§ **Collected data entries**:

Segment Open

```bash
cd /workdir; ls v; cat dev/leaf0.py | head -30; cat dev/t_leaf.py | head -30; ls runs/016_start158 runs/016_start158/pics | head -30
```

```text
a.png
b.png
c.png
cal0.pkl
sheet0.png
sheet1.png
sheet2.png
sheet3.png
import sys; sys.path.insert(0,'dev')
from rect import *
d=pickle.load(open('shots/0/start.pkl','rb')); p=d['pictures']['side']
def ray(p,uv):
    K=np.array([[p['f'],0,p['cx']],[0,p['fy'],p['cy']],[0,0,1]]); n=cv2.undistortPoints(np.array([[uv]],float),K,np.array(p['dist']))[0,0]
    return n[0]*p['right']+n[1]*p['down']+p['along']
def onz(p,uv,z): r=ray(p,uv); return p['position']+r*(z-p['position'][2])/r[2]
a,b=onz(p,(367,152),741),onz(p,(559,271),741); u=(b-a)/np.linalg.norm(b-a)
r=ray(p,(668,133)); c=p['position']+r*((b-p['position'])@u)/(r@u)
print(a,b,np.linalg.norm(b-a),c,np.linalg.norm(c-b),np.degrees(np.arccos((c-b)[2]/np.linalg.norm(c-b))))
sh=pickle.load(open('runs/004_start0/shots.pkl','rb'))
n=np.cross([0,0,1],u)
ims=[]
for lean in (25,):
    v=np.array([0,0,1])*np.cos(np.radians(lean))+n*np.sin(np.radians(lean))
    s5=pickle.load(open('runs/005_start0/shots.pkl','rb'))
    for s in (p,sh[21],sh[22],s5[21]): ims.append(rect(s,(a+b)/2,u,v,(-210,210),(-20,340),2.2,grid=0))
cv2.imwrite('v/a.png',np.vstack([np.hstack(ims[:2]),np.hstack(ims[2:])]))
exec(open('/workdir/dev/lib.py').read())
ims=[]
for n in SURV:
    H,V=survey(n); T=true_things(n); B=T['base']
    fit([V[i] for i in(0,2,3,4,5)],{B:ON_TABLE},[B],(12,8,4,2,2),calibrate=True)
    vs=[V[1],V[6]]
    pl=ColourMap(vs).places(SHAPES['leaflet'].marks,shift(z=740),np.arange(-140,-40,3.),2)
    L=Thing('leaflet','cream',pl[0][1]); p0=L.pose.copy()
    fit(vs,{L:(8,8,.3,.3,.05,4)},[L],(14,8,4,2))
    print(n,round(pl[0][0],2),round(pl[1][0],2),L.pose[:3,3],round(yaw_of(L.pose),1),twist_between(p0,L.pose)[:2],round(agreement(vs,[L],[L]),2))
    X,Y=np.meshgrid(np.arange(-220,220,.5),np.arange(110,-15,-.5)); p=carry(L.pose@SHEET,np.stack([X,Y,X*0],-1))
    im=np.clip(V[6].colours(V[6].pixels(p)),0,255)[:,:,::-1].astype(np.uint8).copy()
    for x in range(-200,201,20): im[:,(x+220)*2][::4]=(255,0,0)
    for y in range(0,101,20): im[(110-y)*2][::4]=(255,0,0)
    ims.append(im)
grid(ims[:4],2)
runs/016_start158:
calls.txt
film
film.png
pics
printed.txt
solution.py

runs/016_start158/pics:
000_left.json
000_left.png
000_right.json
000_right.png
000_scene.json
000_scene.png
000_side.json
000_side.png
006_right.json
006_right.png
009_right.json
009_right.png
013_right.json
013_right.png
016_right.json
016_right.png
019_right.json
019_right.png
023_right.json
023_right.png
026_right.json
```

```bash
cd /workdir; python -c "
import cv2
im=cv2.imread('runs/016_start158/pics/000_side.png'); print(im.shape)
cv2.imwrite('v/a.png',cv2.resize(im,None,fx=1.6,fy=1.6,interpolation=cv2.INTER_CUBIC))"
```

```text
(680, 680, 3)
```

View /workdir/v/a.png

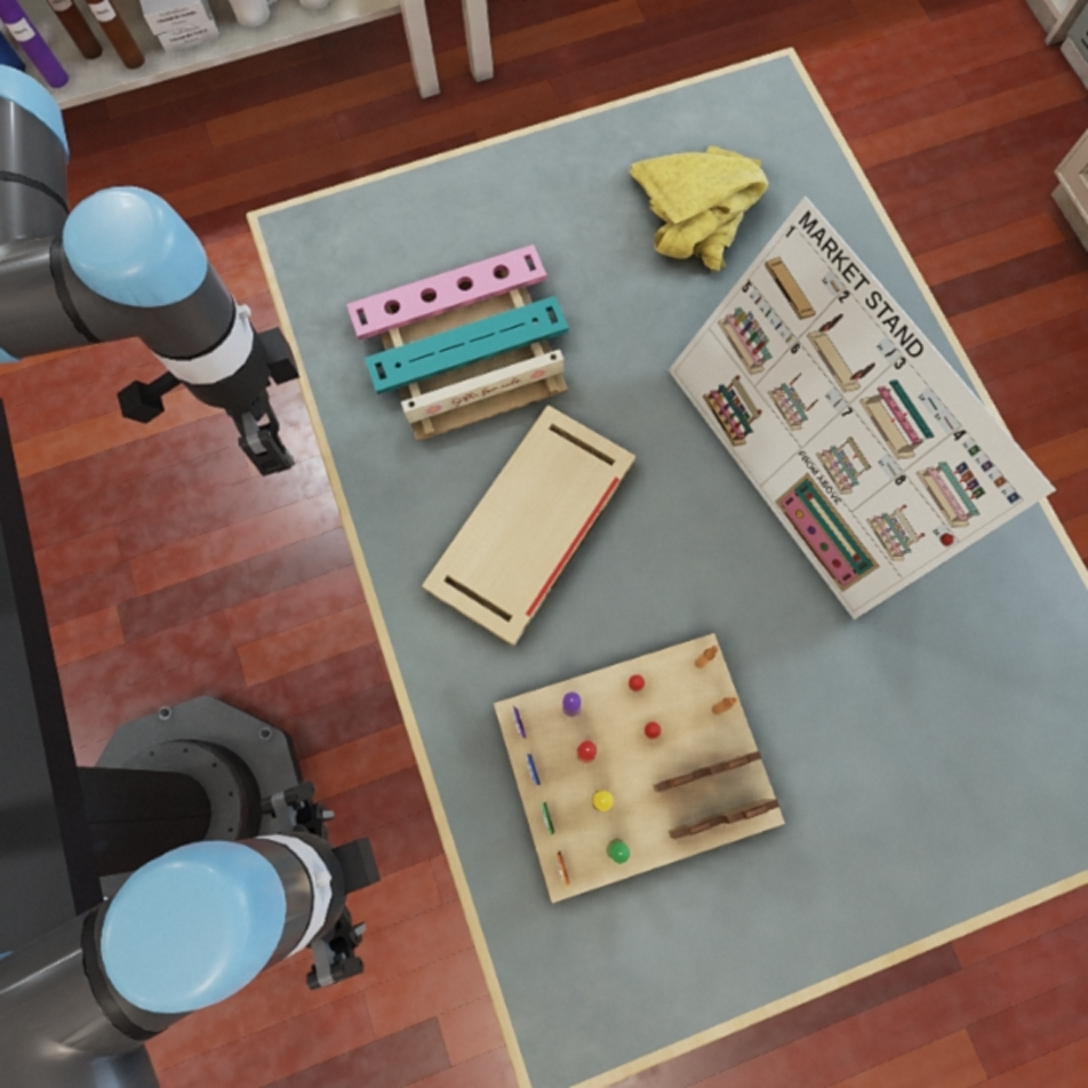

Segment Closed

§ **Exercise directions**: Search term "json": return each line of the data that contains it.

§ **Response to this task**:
000_left.json
000_right.json
000_scene.json
000_side.json
006_right.json
009_right.json
013_right.json
016_right.json
019_right.json
023_right.json
026_right.json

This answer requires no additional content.